When I last blogged, I had uncovered some intriguing information about the history of Faerghail having to do with an ancient alliance between a demon and a dragon. They were defeated by a group of champions who banished the demon to another dimension and imprisoned the dragon in a cave. There was some suggestion that either or both had returned and had found a way to corrupt the minds of the good races--and was thus responsible for the elves turning hostile.

Let's fill in the gaps with a visit to Saintus's blog. He seems to have the most comprehensive discussion of the game on the Internet. Fueled by childhood nostalgia and a pile of maps that he created more than 20 years ago (speeding his re-play), he completed it over two months in the fall of 2012, though he had his own corruption problems.

Saintus played in a different order than me, but he discovered mostly the same things. From his blog, I learned that the gunpowder I'd been carrying could have been used to blast open walls or locked doors and find hidden places. But it's a one-time-use item, meaning I'd have to keep going back to the mines to get more if I wanted to use more. He smartly dumped his thief after a few hours (which I didn't), noting that the thief hardly ever successfully disarms traps, and anything else the thief can do is unnecessary. He mentions certain encounters in the elven pyramid that I didn't experience, but I managed to get through it anyway.

The castle turned out to offer a horror theme, complete with echoing steps, flashing thunder and lightning, and undead inhabitants.  The castle is ruled by a vampire lord, whom you have to trap with the mithril ball to escape. The one necessary item from the castle seems to be an emerald, which coupled with a ring from the dwarven mines and a staff from the Temple of the Dragon Servants merges into a key that opens the final area.
The final enemy, courtesy of Saintus's post.

I'll let you read Saintus's harrowing account of the final area if you want. Suffice to say that it has a lot of tough monsters and a crazy-difficult area where you have to navigate through trial and error and every wrong step kills you, much like the "mine" level in Wizardry IV. This would have had me tearing my laptop apart with my teeth. The mines emerge into a wilderness area that takes you to a volcano. A guardian poses a riddle whose answer is the non-word "iceflower" which also would have had me destroying walls and furniture. The sarcophagus from the monastery becomes necessary to sail across a river of lava. The level culminates in a battle against a dragon, upon whose death you throw the demon mask from the elven pyramid into his pools of blood to win the game. The closing screenshots talk about peace and accolades for the party but don't help you understand any better what the hell was going on in the game.

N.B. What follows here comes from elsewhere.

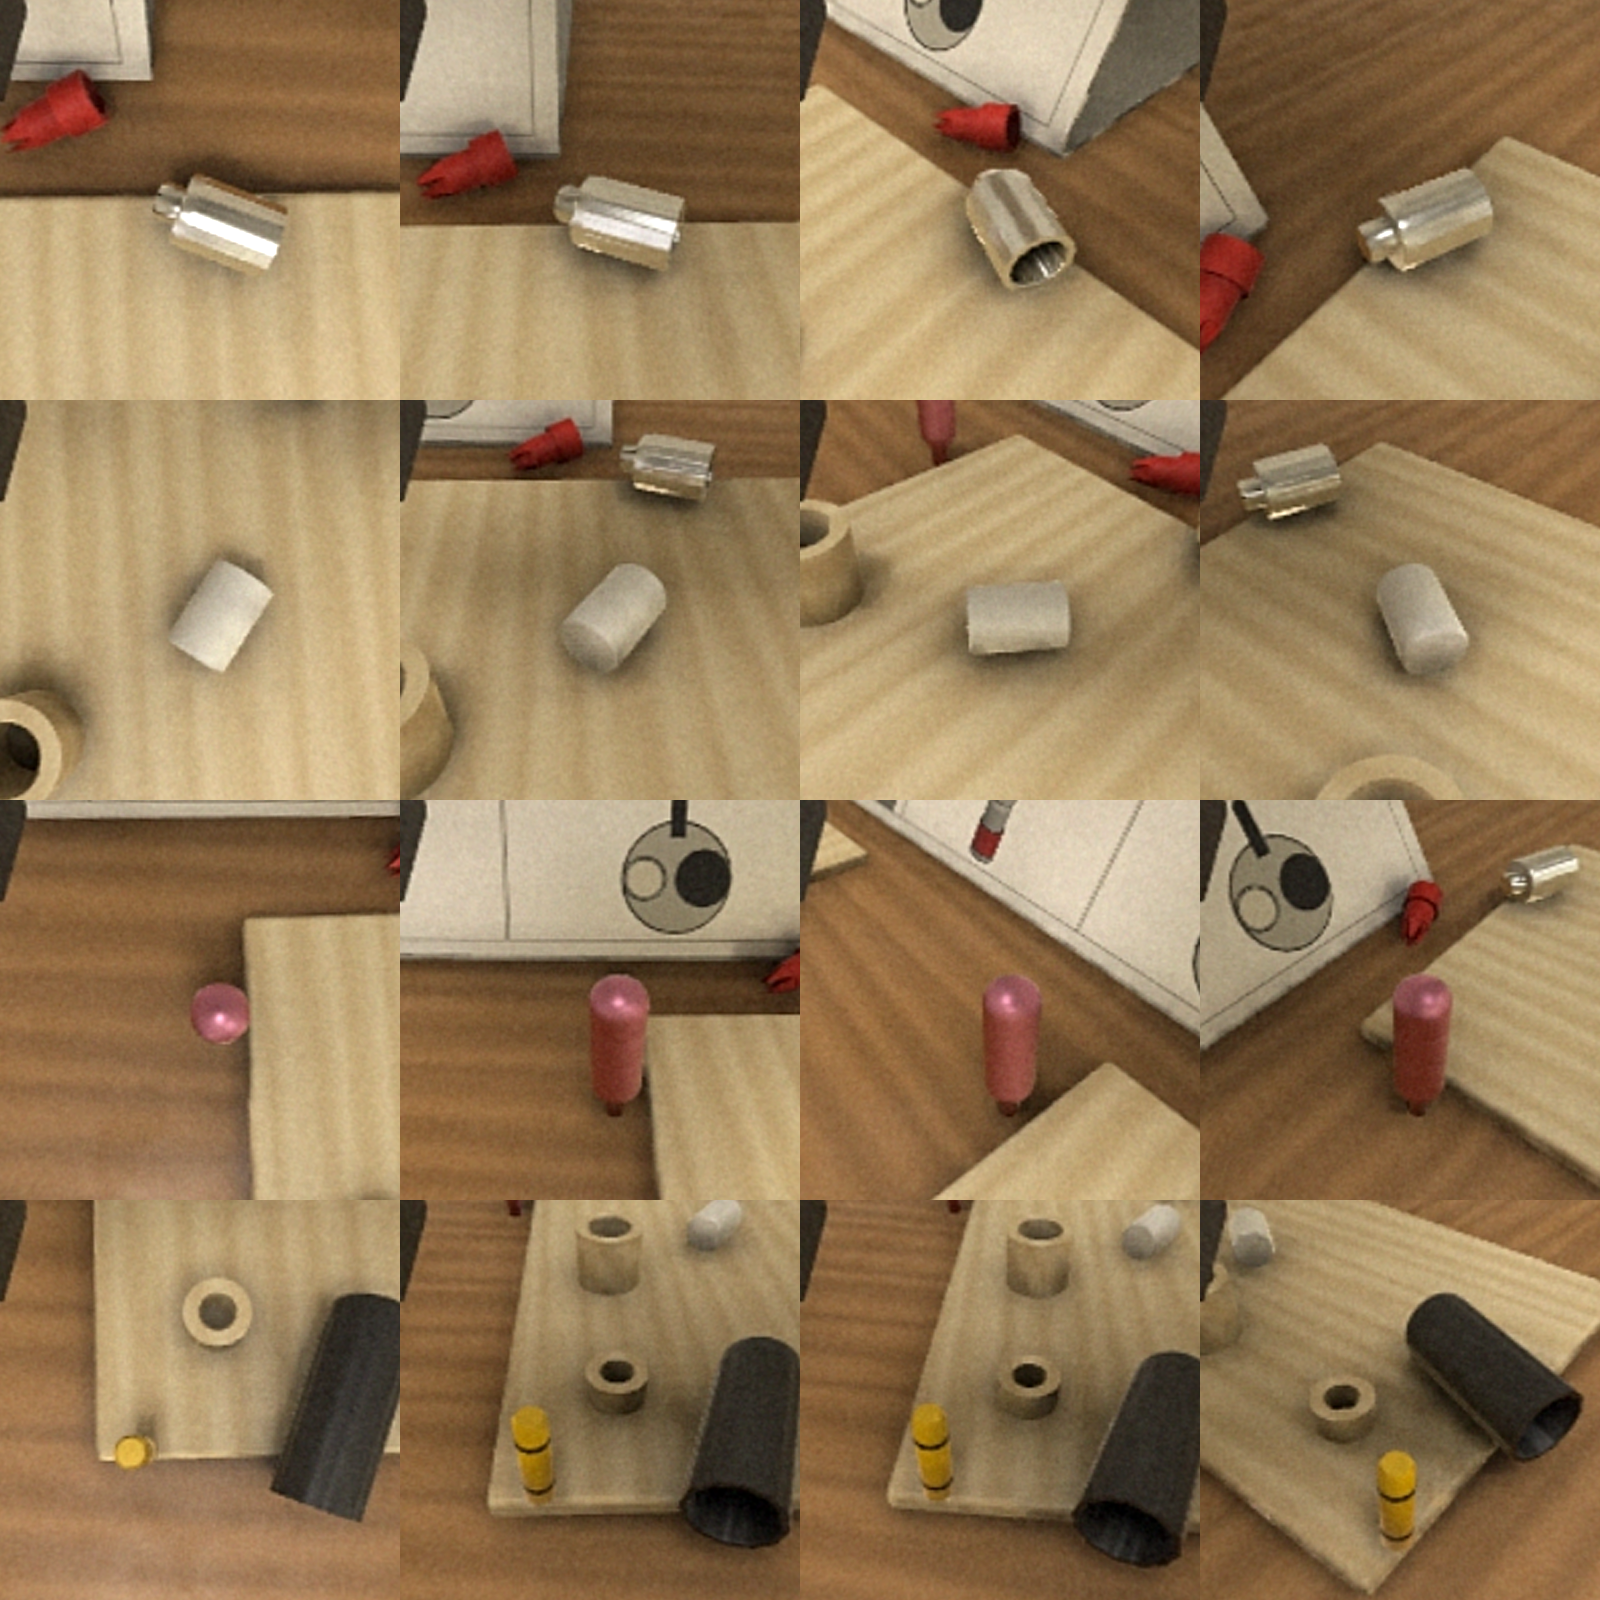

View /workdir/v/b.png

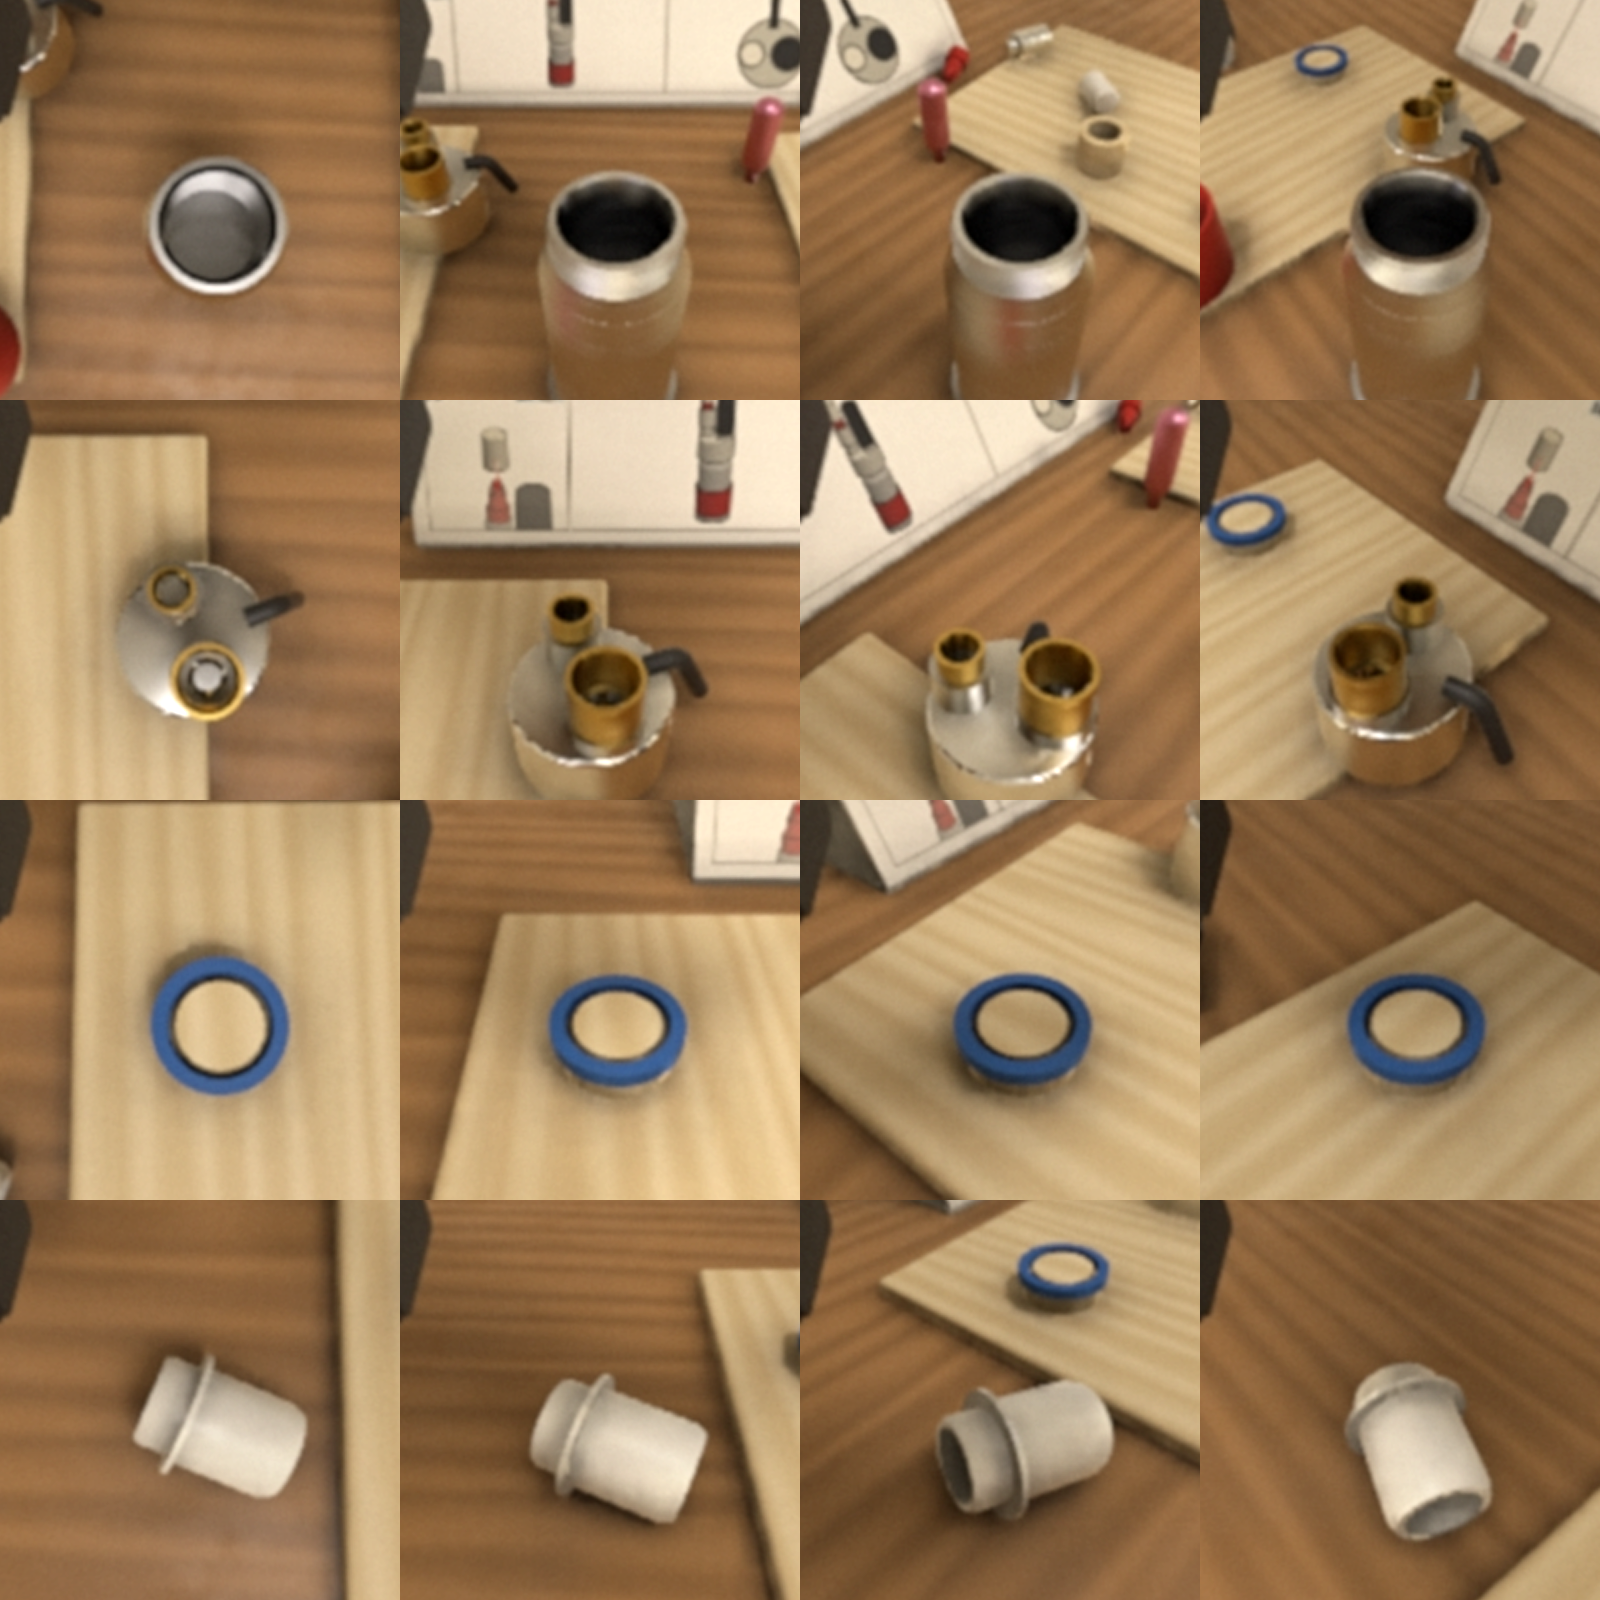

The closing shot, again from Saintus's post.
In a GIMLET, I give it:

1. Game World. The game sets up a reasonably unique world and scenario but doesn't follow through with enough detail. The core mystery--why have the elves suddenly turned hostile?--is compelling, but the game leaves you to piece together the answer with overly-cryptic hints, and I honestly can't say whether that's deliberate or just poor game design. There is some reasonably good lore in the form of books, and some very good prose during exploration of dungeons, but the two valleys seem small, constrained, and thematically inconsistent, and the game rarely distinguishes itself from other fantasy worlds. Score: 4.

2. Character Creation and Development. It deserves some credit for introducing classes not seen, or rarely seen, in other RPGs of the era (blacksmiths, healers, monks, illusionists, barbarians), then loses that credit for making the distinctions relatively meaningless. Character leveling is slow but satisfying with the increase in hit points, attributes, skills, and spells. I wish the game had done more with the language system. Score: 4.

3. NPC interaction. There are a few NPCs who will join the party, although they aren't necessary and their abilities are variable enough that it might be better just to use the slot for another player-created character. The disappointing thing is that they come along in specific places for specific reasons (e.g., the monk who wants revenge on the dwarves who sacked his monastery) but then never say or do anything when the quest is completed. I like that a few NPC monsters will join you if you ask. Other NPCs are one-conversation-only encounters in specific squares. Score: 3.

4. Encounters and Foes. Until you fight, every foe is technically just an NPC, and you have the option to trade, recruit, and negotiate a withdrawal. The problem is these options hardly ever work. When trade does work, you find the other party has nothing you want and won't buy your items--the one thing that would have made it worthwhile. You find yourself slaughtering friendly parties because it's faster than anything else.

The excellent monster portraits help distinguish the game's foes, but only a few of them have special attacks that require some kind of special tactic. For the most part, they just wallop you. Though you can clear dungeon levels, the enemies respawn when you return.

Beyond the regular encounters, there were a nice variety of special encounters in the maps, such as informants who offer intelligence for a price, a sword-in-a-stone, and copious riddles--though some of them are nonsensical in English, and some are nonsensical in any language. Score: 4.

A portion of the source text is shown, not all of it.